Family, friends, flowers and food filled the Merchant-Carlsons' Grass Valley house Sunday afternoon, when loved ones gathered to mourn the death of 17-year-old Tejae Carlson.

A lover of rap music and nice cars who prided himself on his appearance, Tejae was killed late Friday when the silver Chevy Malibu he was driving ran into a PG&E pole and swerved into a large tree.

He was taken to Sierra Nevada Memorial Hospital, where he was pronounced dead.


Tejae was returning home from a friend's house, his mother, Beki Merchant, said. He was killed less than a block from his house.

The accident is under investigation, but additional information will not be released because he was a juvenile, said Grass Valley Sgt. Joe Matteoni.

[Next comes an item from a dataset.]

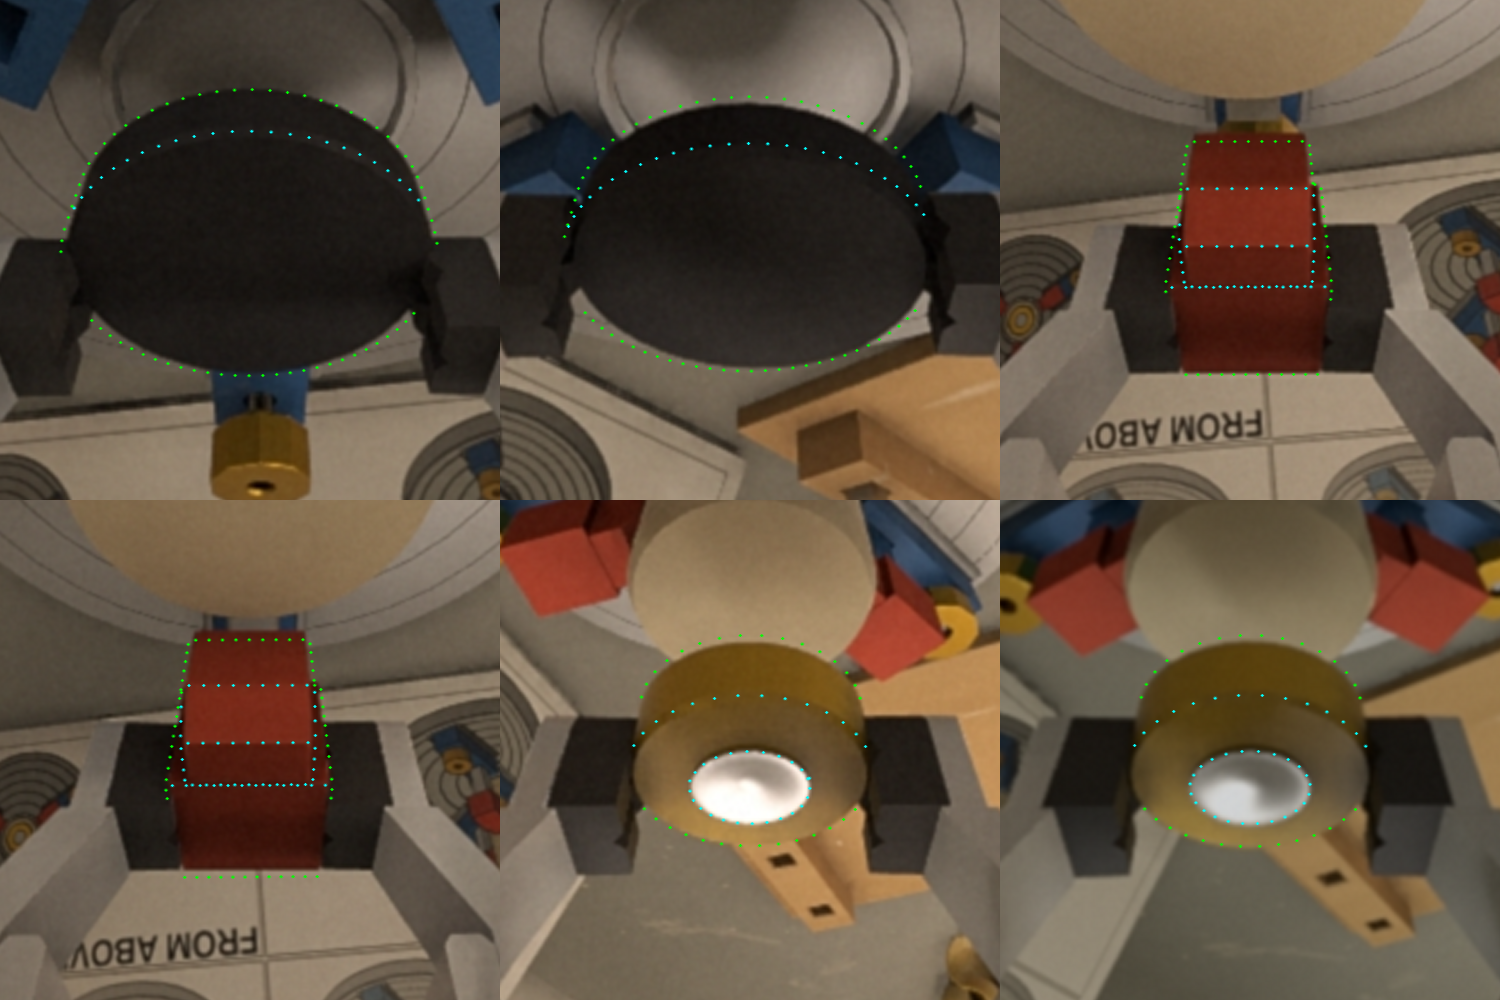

Tejae, a junior at Nevada Union High School, lived with his mother, stepfather Mike Merchant and younger siblings Lane, Lizzy and Robbie.


"My son was everything to us. He was really beloved by the community," Merchant said.

Tejae was also close to his father, Richard Carlson, who lives in Las Vegas. He had been thinking of going to college and then working with his dad in Las Vegas, Merchant said.

Tejae loved spending time at the Yuba River with his many friends and was an avid L.A. Lakers and Kobe Bryant fan, his mother said.


 

Flowers, candles, and personal notes mark the place he died along Packard Street. A large box of Kleenex lies on the lawn near the dangling wires of the unearthed utility pole.

Friends and family congregated at the site to mourn.

"He had a great personality," said friend Shandy Spears, 17, through tears. "He was a great person."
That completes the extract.